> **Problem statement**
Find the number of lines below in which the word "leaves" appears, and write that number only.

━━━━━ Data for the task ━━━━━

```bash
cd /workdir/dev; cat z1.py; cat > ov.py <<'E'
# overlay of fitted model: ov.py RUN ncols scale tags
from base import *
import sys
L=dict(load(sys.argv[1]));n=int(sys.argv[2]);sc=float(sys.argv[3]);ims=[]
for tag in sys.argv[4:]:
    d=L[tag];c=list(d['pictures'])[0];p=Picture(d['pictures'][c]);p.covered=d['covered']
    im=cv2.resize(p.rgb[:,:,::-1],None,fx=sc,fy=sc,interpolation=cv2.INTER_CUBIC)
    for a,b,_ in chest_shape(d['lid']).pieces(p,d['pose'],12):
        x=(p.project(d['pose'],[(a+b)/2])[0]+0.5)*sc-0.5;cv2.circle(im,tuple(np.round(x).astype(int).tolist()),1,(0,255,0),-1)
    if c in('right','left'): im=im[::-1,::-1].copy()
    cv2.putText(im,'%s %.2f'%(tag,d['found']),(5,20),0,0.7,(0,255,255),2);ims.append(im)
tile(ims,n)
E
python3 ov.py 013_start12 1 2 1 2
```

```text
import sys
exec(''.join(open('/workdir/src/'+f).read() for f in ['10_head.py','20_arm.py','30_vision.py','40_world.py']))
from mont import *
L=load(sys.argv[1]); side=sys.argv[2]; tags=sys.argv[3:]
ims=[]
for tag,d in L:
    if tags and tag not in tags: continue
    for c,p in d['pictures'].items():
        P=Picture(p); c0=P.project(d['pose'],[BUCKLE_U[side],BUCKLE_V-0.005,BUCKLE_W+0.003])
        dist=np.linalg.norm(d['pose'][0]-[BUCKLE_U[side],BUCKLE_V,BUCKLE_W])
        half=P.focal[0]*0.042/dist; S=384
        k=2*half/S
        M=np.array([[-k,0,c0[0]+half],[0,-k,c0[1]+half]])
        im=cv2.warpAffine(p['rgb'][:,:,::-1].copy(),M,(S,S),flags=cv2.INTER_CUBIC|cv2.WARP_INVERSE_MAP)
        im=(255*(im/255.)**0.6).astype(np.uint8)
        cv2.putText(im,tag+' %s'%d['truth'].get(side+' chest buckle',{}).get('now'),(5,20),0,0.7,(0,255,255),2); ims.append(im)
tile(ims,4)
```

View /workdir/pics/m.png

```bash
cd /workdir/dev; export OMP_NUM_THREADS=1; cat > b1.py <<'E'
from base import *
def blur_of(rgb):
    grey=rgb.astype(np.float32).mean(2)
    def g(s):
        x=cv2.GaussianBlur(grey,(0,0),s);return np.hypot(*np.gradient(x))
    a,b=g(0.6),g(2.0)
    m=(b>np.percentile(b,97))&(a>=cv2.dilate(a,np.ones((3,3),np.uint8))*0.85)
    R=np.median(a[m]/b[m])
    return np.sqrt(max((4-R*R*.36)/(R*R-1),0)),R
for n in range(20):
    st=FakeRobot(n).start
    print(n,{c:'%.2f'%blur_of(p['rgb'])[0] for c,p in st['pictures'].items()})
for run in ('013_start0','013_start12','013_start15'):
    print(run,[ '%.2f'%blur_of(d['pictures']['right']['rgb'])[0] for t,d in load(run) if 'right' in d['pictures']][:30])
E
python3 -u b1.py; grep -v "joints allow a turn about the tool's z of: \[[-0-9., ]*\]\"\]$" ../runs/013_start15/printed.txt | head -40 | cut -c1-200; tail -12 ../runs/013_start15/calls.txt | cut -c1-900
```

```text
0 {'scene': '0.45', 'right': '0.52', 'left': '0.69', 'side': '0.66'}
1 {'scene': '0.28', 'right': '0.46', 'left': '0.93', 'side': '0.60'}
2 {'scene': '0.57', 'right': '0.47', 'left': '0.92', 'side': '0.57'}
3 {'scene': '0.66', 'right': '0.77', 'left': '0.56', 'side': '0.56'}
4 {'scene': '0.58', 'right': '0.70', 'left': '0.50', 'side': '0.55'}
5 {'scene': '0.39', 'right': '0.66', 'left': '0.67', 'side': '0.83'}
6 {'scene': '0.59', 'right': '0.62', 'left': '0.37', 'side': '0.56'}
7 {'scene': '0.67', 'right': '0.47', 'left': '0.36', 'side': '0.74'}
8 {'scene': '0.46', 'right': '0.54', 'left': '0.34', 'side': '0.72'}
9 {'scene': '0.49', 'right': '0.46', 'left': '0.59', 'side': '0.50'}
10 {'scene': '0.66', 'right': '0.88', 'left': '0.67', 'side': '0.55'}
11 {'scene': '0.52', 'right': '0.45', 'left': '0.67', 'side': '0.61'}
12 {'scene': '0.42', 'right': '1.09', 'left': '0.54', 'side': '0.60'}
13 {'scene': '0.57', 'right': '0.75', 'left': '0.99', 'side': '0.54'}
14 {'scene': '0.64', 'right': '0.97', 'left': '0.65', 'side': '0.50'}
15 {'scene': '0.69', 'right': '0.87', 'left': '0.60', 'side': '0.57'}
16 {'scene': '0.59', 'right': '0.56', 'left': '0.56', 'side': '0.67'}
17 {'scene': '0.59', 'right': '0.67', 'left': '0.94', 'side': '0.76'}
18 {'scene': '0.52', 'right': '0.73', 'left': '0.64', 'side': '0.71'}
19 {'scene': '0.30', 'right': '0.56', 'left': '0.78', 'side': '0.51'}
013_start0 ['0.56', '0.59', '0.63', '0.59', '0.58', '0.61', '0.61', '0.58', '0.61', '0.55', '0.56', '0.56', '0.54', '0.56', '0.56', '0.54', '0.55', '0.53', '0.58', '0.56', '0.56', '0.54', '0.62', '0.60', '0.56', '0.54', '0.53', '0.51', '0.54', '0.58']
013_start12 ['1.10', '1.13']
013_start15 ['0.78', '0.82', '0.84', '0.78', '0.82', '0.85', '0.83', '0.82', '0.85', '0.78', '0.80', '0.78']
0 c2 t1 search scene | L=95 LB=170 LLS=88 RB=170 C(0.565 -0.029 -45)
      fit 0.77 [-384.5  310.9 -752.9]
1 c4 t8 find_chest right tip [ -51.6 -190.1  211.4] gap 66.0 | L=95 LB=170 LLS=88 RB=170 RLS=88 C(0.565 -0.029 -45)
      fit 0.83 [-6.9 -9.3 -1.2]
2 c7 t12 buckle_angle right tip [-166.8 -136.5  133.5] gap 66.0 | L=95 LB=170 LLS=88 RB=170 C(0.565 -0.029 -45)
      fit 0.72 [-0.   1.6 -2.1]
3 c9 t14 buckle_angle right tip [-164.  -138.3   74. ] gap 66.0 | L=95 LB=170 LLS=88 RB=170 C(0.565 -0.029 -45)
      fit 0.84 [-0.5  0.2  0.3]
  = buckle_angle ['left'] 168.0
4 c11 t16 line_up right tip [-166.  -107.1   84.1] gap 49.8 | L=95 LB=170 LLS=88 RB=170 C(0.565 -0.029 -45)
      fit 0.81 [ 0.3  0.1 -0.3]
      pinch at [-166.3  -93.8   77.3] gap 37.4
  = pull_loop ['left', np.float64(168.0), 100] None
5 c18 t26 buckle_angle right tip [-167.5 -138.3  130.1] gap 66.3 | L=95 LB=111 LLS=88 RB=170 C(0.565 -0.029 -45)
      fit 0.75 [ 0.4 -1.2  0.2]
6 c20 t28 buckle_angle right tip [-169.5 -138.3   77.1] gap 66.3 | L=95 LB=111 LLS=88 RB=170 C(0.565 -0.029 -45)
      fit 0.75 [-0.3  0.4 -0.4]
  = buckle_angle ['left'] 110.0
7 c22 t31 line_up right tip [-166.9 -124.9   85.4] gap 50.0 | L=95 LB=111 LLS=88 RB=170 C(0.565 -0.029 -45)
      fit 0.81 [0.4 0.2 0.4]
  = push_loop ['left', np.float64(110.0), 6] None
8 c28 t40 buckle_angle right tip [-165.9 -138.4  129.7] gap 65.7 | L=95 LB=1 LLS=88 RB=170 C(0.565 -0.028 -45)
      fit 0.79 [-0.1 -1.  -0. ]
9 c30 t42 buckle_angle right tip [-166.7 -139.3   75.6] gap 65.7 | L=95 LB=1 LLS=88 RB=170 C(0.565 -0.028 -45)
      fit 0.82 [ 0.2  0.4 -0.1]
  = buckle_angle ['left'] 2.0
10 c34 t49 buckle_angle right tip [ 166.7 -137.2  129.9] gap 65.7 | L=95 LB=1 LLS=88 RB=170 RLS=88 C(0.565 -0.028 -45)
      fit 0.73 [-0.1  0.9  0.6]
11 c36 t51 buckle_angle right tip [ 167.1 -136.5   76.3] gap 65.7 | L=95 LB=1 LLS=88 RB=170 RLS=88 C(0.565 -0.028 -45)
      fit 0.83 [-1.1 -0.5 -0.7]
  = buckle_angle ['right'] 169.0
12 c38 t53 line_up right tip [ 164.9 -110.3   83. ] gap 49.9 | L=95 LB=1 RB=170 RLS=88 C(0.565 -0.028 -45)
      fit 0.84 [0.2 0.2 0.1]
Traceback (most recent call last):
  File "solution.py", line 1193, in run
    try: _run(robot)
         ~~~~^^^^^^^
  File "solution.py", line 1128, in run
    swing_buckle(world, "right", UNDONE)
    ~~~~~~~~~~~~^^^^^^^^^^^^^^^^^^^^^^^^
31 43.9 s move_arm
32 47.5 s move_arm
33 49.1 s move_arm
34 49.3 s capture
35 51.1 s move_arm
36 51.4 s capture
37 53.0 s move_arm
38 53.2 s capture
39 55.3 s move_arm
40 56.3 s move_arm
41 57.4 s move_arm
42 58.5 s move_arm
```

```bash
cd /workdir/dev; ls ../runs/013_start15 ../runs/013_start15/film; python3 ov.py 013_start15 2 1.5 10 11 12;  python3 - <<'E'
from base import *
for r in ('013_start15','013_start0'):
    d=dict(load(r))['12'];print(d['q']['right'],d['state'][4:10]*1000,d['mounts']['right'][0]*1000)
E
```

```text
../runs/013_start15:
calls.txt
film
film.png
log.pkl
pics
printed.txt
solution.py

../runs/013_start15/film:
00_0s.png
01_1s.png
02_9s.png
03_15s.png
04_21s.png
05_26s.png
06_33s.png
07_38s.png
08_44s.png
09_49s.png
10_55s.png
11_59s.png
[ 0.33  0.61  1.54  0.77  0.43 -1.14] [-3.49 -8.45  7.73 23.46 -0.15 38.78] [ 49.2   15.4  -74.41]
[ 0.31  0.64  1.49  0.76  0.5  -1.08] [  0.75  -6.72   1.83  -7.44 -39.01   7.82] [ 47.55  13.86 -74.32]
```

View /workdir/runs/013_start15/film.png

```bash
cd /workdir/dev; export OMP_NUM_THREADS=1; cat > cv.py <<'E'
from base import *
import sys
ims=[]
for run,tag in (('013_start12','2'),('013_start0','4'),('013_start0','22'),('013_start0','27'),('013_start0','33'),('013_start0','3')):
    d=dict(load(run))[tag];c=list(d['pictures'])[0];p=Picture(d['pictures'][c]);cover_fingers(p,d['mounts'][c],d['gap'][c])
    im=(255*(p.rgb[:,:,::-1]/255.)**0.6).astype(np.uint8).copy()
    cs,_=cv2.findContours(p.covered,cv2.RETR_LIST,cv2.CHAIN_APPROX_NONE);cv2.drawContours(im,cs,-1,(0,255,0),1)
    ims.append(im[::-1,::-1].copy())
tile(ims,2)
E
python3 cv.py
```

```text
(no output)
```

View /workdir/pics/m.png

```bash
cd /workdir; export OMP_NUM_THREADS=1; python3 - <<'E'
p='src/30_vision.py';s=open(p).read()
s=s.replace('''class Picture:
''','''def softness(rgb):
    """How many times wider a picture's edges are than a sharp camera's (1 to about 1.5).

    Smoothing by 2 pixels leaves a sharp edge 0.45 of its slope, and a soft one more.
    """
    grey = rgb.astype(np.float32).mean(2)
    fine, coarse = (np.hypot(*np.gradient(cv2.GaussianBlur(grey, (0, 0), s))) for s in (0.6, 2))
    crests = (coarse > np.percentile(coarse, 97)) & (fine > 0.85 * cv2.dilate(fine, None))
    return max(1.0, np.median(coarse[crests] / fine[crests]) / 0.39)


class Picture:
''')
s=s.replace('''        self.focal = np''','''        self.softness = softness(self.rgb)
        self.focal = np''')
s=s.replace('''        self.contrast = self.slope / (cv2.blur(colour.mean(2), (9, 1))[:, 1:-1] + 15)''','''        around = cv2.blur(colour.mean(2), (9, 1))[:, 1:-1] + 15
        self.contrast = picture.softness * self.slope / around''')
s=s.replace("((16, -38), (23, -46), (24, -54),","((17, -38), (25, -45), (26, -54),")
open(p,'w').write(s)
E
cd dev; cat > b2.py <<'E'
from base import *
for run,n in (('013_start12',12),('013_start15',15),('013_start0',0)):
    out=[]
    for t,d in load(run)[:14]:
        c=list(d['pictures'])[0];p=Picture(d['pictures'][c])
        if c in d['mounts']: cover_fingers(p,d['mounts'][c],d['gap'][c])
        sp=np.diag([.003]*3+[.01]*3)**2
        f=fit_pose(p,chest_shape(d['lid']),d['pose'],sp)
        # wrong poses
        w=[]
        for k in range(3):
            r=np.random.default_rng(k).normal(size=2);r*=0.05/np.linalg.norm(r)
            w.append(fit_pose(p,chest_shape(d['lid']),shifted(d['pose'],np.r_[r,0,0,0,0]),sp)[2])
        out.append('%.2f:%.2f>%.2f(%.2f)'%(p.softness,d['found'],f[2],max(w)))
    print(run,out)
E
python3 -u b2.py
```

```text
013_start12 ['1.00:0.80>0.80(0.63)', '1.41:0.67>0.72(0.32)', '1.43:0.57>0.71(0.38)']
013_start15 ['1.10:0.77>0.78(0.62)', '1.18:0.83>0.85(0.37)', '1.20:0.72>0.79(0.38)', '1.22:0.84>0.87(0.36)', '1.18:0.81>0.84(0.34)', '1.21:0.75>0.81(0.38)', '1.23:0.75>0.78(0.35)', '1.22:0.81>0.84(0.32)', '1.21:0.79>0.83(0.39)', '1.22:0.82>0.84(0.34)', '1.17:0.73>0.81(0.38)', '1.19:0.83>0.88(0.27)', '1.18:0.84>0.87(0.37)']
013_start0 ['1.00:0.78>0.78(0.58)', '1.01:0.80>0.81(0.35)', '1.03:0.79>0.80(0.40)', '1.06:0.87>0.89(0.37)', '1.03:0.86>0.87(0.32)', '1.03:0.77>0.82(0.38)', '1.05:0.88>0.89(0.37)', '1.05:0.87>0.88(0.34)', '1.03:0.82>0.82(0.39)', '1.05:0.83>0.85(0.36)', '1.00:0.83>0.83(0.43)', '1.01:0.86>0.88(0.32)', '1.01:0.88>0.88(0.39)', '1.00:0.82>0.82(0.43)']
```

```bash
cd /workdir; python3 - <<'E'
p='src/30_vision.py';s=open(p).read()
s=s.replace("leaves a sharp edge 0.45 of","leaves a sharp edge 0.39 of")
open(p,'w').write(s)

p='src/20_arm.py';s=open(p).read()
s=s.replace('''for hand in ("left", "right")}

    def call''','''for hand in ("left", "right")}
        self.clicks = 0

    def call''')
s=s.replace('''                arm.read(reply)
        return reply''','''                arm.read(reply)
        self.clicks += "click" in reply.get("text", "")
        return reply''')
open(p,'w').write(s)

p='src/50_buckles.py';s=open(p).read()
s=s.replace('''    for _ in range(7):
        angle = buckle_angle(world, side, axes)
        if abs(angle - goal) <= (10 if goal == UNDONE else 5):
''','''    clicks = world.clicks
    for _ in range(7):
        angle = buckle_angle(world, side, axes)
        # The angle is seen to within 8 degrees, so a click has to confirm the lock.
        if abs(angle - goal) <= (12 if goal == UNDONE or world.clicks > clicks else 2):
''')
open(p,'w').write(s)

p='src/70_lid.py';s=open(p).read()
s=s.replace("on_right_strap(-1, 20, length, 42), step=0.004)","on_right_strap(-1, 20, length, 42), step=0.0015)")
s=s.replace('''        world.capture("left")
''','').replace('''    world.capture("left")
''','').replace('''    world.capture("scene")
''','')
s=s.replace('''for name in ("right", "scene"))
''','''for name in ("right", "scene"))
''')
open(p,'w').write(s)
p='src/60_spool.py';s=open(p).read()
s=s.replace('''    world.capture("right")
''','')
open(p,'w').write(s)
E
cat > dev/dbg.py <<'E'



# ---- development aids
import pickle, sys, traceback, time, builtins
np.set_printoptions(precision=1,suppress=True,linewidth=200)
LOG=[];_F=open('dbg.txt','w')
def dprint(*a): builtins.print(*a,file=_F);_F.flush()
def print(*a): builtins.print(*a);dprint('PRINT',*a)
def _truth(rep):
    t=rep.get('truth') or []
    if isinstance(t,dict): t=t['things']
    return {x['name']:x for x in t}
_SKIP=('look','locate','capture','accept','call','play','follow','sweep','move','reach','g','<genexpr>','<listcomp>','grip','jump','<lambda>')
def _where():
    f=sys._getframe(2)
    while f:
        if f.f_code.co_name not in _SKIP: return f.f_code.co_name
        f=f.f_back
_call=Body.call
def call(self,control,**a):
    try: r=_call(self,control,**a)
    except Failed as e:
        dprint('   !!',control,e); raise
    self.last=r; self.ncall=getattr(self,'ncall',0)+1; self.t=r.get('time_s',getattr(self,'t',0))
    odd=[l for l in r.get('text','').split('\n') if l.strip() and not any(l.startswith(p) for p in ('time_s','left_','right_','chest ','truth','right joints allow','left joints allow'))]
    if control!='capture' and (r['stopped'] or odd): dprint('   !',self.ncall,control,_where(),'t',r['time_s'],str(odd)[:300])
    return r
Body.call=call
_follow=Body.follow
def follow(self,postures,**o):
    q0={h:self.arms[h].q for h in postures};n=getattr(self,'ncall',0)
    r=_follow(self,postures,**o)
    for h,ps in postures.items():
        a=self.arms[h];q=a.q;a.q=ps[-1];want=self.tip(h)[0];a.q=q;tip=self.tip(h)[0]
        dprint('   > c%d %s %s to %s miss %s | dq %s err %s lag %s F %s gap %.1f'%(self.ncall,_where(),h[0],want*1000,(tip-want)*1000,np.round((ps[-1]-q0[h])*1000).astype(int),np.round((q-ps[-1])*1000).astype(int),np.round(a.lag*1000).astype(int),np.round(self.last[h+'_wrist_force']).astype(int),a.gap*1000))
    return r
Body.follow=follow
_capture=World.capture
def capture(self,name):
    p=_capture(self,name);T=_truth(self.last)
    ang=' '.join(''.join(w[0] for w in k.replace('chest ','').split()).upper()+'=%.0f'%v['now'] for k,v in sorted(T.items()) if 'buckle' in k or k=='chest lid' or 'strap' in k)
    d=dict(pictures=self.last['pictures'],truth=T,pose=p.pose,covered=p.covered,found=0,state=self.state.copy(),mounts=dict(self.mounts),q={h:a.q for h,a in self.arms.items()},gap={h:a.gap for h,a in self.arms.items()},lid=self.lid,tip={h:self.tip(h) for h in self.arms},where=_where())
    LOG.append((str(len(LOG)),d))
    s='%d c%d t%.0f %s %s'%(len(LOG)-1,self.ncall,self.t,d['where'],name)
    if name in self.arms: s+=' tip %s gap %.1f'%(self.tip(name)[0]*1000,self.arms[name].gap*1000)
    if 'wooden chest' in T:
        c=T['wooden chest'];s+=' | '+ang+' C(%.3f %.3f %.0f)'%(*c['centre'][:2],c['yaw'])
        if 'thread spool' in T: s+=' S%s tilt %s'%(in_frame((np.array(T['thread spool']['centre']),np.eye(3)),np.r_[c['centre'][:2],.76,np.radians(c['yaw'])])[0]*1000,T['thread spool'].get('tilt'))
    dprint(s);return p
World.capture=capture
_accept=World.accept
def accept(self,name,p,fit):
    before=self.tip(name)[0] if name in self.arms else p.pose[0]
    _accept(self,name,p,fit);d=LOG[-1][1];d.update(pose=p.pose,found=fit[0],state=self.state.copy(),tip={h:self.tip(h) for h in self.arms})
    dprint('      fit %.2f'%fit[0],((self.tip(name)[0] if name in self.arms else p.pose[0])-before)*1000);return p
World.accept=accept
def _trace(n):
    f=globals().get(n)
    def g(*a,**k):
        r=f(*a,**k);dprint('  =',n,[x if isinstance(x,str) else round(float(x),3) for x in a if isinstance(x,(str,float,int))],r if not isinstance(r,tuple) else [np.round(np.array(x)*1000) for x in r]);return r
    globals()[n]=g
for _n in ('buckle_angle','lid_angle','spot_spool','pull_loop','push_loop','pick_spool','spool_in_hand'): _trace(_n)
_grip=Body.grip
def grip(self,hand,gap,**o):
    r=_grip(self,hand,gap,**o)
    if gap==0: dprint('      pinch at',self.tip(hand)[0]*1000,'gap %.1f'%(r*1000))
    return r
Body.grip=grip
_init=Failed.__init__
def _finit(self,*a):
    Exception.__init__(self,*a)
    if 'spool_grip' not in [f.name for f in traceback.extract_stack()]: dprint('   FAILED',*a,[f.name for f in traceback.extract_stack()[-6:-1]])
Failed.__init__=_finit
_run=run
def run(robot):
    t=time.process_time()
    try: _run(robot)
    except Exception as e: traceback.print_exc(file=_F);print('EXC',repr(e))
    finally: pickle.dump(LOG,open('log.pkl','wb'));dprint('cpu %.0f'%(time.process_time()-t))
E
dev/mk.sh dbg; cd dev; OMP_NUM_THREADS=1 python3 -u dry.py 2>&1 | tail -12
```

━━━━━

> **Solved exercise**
2